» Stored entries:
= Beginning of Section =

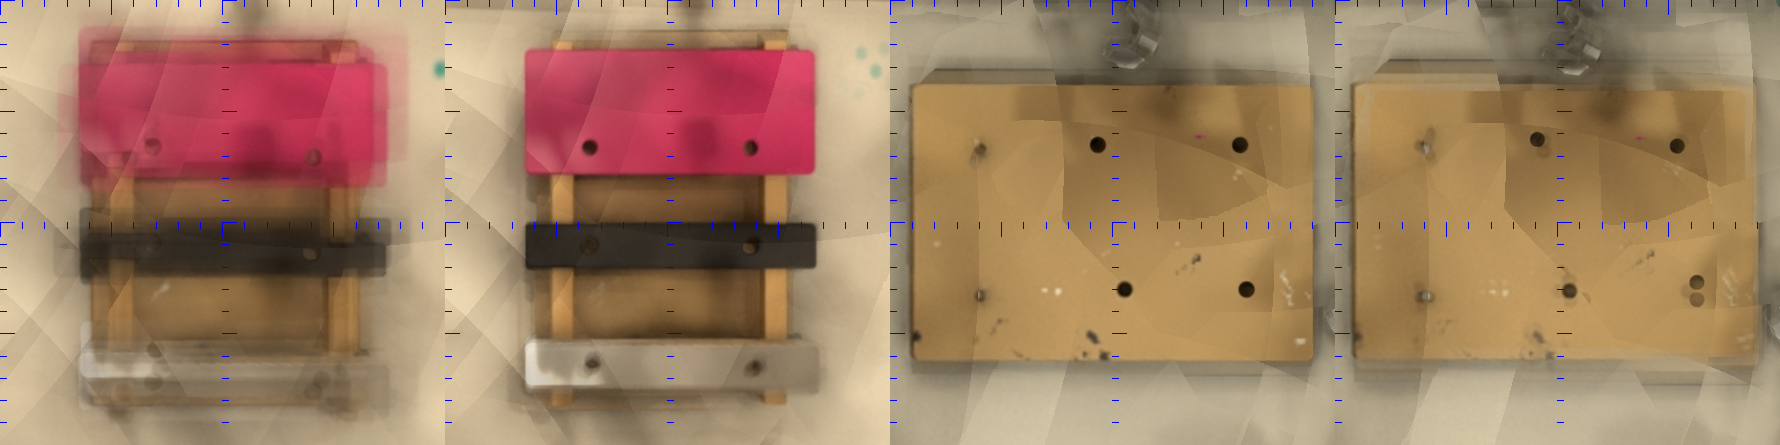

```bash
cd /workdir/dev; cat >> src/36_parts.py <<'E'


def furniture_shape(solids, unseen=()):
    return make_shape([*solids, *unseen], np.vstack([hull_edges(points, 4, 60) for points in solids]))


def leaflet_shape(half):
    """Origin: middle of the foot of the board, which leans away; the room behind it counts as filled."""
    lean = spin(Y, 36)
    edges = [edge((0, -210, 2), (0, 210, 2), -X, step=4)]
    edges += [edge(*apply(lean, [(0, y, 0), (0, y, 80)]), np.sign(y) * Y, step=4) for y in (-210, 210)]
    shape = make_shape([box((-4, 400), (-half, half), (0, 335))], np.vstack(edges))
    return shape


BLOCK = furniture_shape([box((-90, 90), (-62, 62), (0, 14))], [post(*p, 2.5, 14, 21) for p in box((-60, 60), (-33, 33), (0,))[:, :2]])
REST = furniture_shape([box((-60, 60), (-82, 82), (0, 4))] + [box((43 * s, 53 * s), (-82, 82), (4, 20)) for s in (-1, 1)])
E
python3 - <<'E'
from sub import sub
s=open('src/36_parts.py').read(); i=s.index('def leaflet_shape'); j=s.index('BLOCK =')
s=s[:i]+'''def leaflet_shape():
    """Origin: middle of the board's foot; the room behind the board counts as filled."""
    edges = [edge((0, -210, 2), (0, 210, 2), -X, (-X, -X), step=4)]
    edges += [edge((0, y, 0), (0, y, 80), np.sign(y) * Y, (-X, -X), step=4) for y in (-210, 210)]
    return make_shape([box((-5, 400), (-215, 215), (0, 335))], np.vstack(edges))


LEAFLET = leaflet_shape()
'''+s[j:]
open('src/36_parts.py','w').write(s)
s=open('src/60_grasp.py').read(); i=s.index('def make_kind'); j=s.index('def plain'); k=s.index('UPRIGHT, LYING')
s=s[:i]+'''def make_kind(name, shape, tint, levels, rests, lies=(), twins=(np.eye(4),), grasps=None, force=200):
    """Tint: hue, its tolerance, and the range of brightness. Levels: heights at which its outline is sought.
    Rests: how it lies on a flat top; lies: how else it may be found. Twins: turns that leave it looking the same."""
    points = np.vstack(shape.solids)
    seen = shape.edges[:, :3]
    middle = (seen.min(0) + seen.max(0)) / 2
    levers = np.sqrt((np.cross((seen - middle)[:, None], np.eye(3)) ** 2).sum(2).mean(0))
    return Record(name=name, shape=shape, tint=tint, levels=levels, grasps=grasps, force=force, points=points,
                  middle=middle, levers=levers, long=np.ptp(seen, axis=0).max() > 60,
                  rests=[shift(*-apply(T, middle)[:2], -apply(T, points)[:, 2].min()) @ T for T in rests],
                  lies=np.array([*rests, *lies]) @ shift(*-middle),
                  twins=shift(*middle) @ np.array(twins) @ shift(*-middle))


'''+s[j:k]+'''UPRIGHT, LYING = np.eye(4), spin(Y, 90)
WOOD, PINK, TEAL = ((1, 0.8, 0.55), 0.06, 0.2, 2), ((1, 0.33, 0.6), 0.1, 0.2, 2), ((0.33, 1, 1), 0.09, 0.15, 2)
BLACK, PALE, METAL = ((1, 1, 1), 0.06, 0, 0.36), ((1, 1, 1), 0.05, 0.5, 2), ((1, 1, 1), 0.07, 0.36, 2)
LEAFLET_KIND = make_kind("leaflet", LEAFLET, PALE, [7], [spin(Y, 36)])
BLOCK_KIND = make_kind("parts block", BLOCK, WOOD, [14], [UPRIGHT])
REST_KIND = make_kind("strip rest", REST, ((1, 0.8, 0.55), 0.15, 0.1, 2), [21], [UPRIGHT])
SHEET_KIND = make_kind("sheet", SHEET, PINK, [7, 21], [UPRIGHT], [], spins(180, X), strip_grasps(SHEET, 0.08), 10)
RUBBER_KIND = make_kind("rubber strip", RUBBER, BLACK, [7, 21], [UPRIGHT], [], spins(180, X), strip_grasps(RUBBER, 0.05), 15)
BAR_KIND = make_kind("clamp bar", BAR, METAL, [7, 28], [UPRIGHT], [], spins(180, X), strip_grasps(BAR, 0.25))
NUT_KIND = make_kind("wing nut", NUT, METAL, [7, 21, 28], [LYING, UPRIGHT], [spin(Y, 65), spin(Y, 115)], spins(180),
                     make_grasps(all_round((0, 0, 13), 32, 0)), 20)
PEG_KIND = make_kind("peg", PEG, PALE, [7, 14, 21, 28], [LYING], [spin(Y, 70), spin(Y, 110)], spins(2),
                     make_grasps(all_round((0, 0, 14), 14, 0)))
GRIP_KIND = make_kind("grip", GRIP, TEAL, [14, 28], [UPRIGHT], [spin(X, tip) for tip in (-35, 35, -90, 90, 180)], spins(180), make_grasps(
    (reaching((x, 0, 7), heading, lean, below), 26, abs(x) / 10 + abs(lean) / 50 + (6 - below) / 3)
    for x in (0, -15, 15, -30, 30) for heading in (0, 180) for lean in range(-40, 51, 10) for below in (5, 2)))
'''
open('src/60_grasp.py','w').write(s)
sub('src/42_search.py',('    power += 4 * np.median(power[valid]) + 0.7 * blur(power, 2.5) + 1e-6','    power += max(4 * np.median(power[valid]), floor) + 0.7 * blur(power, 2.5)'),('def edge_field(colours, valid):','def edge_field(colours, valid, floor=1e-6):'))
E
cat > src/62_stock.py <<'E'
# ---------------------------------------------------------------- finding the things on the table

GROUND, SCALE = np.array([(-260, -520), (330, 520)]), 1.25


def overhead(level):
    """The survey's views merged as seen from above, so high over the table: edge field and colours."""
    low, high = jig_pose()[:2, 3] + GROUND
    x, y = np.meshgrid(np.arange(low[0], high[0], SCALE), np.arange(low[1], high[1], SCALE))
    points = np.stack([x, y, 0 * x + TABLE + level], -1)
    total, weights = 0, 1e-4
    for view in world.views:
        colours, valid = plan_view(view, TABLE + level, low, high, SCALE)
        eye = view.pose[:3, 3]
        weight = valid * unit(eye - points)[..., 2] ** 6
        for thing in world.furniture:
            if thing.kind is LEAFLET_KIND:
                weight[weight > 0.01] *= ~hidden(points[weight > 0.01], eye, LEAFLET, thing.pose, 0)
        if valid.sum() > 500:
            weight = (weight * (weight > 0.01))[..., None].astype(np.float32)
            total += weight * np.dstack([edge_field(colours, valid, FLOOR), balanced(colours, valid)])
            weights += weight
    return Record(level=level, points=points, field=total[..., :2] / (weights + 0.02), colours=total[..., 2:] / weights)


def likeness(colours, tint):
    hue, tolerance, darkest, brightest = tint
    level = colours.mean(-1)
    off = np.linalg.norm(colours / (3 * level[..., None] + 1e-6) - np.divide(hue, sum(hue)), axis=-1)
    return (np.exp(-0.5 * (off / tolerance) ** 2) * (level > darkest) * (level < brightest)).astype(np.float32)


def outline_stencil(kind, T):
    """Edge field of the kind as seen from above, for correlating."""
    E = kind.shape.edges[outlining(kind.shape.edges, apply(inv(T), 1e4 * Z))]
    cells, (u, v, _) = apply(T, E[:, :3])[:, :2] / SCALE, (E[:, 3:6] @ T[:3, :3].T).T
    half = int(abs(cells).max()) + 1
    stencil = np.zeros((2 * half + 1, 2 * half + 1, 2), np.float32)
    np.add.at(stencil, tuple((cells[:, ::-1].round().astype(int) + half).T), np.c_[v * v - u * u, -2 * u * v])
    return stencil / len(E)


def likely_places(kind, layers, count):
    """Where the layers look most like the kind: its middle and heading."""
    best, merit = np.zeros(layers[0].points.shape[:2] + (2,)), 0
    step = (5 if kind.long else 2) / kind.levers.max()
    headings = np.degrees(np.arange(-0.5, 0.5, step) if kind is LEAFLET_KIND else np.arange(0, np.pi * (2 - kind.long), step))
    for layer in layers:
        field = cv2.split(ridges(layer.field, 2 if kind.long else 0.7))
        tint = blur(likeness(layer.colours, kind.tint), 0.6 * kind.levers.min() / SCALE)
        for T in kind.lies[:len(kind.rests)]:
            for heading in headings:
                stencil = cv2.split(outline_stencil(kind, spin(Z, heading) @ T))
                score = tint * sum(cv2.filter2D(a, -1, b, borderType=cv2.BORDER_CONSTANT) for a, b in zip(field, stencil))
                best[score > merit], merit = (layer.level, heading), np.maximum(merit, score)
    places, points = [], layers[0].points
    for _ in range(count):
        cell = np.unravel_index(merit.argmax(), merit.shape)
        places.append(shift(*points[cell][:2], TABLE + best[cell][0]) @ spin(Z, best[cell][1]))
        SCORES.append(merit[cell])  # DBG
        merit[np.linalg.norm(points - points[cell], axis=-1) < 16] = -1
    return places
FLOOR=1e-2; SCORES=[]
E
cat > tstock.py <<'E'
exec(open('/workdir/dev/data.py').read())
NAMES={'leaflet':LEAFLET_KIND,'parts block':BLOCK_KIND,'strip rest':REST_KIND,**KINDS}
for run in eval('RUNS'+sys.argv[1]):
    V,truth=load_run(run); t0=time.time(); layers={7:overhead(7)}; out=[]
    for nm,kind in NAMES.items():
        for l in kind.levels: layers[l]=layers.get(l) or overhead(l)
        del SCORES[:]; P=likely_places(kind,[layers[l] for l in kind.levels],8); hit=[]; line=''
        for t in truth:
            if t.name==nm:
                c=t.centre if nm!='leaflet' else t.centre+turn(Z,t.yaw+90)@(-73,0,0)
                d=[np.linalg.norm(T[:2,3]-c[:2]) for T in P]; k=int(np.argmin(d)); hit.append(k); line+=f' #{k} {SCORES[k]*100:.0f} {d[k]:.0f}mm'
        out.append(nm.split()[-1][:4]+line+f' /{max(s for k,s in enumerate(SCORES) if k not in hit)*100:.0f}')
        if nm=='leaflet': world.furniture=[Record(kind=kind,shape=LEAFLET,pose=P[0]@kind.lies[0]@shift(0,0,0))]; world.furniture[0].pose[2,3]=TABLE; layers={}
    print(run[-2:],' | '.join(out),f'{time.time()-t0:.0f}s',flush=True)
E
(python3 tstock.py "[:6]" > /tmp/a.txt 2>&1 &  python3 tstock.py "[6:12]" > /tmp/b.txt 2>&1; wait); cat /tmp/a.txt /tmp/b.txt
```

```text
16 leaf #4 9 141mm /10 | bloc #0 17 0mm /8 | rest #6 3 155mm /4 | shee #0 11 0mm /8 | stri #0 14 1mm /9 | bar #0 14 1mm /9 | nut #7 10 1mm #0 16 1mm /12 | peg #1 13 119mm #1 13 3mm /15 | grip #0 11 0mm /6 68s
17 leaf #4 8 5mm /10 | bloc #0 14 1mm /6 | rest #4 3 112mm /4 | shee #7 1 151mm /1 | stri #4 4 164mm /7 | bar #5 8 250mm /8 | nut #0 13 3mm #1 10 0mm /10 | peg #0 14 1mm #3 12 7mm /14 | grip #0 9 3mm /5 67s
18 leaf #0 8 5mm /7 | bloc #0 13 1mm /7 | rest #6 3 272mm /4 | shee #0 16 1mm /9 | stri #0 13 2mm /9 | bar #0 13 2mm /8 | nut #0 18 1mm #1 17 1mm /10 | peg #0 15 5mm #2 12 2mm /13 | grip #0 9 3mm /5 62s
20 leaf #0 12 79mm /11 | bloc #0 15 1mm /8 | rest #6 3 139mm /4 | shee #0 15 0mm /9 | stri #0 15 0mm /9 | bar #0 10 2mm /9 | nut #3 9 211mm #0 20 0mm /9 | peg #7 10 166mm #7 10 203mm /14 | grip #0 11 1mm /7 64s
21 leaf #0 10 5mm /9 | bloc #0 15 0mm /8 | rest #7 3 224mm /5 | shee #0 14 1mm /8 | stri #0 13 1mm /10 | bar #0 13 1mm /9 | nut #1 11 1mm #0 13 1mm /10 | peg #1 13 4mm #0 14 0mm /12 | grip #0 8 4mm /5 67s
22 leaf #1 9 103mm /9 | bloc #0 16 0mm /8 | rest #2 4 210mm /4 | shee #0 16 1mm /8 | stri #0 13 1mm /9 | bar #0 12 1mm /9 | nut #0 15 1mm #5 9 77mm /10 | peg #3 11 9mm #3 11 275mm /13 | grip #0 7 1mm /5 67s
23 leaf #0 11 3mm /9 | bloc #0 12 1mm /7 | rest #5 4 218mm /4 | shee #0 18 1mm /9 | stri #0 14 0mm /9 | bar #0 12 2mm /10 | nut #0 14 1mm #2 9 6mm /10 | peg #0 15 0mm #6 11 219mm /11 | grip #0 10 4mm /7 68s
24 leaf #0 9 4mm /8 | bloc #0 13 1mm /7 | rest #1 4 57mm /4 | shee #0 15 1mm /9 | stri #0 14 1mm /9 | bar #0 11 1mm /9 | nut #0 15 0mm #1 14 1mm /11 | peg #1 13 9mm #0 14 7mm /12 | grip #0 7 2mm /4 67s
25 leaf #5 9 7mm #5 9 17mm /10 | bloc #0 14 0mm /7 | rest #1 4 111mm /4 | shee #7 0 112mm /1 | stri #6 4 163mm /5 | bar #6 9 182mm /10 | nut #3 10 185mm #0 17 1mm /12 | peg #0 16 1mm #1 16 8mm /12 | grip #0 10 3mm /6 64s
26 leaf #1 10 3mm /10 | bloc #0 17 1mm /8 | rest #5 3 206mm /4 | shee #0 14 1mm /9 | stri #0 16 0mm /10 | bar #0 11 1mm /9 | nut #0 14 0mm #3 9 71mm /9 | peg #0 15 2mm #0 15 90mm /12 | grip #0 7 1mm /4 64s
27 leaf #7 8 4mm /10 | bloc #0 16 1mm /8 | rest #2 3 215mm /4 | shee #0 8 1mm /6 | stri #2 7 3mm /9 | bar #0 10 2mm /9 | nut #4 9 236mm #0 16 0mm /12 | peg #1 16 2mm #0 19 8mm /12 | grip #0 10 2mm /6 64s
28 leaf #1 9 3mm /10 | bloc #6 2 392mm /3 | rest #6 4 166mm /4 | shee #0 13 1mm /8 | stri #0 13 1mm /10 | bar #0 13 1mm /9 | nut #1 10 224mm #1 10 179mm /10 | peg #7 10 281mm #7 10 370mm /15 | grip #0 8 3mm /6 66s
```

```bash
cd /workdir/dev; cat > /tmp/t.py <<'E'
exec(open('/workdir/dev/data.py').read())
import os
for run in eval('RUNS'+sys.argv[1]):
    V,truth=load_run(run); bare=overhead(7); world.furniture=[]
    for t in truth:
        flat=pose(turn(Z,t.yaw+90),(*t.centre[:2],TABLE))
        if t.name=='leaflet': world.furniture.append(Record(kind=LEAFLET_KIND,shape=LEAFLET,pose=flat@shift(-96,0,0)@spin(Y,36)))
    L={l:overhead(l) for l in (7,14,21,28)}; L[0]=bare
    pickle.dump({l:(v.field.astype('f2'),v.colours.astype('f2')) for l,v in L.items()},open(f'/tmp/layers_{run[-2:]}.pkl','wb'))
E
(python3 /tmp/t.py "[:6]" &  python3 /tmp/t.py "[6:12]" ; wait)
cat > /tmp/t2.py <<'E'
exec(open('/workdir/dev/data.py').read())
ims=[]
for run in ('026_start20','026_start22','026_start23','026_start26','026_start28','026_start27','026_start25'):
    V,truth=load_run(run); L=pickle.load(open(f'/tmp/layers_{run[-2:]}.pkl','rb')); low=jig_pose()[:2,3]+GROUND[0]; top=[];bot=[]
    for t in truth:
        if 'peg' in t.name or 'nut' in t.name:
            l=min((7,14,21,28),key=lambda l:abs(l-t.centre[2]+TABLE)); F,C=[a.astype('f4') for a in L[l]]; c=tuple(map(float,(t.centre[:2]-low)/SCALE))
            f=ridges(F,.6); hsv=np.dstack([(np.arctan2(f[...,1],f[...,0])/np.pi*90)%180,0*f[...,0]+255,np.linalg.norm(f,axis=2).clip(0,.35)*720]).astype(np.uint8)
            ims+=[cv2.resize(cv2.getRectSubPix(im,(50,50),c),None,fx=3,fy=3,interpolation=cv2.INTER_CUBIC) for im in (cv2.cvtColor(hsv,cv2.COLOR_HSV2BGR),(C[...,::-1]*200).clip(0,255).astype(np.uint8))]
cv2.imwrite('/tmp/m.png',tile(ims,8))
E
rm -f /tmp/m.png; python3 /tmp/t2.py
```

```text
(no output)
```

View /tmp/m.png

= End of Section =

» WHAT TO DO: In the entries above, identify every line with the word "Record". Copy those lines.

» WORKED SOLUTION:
    return Record(name=name, shape=shape, tint=tint, levels=levels, grasps=grasps, force=force, points=points,
    return Record(level=level, points=points, field=total[..., :2] / (weights + 0.02), colours=total[..., 2:] / weights)
        if nm=='leaflet': world.furniture=[Record(kind=kind,shape=LEAFLET,pose=P[0]@kind.lies[0]@shift(0,0,0))]; world.furniture[0].pose[2,3]=TABLE; layers={}
        if t.name=='leaflet': world.furniture.append(Record(kind=LEAFLET_KIND,shape=LEAFLET,pose=flat@shift(-96,0,0)@spin(Y,36)))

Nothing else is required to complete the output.